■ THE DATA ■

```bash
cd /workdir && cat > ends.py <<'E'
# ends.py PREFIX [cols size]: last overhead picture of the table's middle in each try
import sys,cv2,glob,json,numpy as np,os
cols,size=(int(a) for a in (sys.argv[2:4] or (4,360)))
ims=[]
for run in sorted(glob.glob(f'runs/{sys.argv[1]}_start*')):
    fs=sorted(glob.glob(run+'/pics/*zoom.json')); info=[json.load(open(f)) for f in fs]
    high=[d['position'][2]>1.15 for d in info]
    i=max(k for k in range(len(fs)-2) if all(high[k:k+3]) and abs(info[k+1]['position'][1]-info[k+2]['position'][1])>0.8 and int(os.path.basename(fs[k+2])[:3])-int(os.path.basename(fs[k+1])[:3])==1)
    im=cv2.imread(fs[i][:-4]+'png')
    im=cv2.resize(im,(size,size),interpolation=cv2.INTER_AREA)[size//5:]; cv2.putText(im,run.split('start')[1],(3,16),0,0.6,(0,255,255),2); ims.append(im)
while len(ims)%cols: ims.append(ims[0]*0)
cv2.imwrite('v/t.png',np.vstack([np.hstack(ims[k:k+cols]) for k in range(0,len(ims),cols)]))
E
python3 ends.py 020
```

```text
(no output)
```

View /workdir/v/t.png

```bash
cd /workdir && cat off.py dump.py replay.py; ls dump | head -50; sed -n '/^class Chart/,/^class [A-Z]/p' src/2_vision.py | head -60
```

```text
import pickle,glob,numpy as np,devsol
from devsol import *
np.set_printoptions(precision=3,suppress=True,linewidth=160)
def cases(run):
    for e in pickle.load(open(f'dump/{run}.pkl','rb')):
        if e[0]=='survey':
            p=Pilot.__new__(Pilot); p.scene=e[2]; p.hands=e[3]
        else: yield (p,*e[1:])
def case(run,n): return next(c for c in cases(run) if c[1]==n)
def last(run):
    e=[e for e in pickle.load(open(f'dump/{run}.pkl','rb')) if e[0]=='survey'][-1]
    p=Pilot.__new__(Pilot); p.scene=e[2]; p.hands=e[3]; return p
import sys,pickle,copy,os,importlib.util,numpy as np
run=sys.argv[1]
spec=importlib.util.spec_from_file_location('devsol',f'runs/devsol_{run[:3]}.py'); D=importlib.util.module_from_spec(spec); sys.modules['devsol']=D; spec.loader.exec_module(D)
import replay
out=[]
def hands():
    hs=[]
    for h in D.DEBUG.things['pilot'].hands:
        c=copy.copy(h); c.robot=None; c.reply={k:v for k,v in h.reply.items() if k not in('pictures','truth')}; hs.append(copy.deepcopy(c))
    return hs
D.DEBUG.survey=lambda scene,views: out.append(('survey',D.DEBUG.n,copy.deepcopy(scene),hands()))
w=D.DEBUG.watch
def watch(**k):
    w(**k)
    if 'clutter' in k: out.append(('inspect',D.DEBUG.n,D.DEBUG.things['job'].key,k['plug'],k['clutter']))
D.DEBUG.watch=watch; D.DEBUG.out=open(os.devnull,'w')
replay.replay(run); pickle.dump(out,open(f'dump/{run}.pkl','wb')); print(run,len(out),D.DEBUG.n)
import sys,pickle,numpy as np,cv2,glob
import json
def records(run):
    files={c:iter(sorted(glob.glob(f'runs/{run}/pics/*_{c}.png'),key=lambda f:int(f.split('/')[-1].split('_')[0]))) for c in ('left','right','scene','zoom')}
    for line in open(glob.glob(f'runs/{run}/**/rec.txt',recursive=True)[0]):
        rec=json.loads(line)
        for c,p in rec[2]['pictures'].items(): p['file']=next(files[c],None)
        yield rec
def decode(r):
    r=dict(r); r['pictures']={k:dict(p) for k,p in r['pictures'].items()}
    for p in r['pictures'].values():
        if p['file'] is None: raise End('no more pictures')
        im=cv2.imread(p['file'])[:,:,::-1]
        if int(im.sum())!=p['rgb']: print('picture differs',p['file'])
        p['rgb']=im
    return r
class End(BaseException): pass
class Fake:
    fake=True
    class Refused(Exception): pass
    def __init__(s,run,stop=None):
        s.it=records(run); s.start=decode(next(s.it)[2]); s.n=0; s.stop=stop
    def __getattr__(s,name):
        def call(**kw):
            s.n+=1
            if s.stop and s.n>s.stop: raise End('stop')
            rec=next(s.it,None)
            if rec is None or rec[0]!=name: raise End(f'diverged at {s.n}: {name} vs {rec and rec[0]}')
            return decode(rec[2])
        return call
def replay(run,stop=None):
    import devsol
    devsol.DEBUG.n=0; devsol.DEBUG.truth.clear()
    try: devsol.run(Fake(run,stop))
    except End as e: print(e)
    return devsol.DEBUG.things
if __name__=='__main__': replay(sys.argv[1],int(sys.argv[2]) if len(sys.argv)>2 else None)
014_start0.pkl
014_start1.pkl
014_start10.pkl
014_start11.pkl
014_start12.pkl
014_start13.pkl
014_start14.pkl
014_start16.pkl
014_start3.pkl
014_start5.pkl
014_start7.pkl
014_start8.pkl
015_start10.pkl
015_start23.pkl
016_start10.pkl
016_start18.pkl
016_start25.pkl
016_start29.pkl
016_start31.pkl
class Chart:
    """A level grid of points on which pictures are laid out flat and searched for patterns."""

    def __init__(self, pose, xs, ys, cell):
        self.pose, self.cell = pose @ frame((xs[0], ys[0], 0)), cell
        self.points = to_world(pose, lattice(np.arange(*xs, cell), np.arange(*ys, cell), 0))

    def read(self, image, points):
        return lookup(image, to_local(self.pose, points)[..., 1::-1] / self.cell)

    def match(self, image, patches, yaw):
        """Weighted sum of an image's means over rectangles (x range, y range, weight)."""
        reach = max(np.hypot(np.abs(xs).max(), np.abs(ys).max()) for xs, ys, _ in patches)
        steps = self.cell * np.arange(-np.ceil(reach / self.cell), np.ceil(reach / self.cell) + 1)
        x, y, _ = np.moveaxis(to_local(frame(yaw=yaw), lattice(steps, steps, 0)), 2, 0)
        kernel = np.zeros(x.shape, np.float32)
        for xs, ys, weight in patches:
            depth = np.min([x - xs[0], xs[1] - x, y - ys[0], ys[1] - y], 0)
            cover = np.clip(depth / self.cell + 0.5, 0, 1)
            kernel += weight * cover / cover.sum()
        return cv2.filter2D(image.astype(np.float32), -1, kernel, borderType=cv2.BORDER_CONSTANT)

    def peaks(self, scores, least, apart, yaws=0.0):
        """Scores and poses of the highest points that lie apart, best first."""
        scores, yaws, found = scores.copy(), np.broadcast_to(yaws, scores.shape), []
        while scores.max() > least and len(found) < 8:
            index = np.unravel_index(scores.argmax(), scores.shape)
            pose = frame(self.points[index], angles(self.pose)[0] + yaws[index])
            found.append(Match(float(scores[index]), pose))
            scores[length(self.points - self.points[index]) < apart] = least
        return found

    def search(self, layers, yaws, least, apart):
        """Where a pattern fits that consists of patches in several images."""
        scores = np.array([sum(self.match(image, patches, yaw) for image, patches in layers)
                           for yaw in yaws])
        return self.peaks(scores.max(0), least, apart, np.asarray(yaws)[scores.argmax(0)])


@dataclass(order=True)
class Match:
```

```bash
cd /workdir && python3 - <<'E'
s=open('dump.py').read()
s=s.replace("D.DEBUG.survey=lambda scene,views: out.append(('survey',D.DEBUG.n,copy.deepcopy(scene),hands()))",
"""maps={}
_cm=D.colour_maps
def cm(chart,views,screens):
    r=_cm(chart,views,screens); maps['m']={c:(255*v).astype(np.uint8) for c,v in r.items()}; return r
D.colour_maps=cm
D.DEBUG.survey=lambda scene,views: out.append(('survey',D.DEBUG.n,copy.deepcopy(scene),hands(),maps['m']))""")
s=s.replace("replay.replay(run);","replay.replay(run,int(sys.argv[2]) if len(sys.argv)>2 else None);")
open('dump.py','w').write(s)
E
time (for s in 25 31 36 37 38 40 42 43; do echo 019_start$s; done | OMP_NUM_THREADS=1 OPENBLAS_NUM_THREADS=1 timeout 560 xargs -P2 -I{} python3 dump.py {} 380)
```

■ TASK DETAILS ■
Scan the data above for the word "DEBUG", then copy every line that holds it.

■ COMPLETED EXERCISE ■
    for h in D.DEBUG.things['pilot'].hands:
D.DEBUG.survey=lambda scene,views: out.append(('survey',D.DEBUG.n,copy.deepcopy(scene),hands()))
w=D.DEBUG.watch
    if 'clutter' in k: out.append(('inspect',D.DEBUG.n,D.DEBUG.things['job'].key,k['plug'],k['clutter']))
D.DEBUG.watch=watch; D.DEBUG.out=open(os.devnull,'w')
replay.replay(run); pickle.dump(out,open(f'dump/{run}.pkl','wb')); print(run,len(out),D.DEBUG.n)
    devsol.DEBUG.n=0; devsol.DEBUG.truth.clear()
    return devsol.DEBUG.things
s=s.replace("D.DEBUG.survey=lambda scene,views: out.append(('survey',D.DEBUG.n,copy.deepcopy(scene),hands()))",
D.DEBUG.survey=lambda scene,views: out.append(('survey',D.DEBUG.n,copy.deepcopy(scene),hands(),maps['m']))""")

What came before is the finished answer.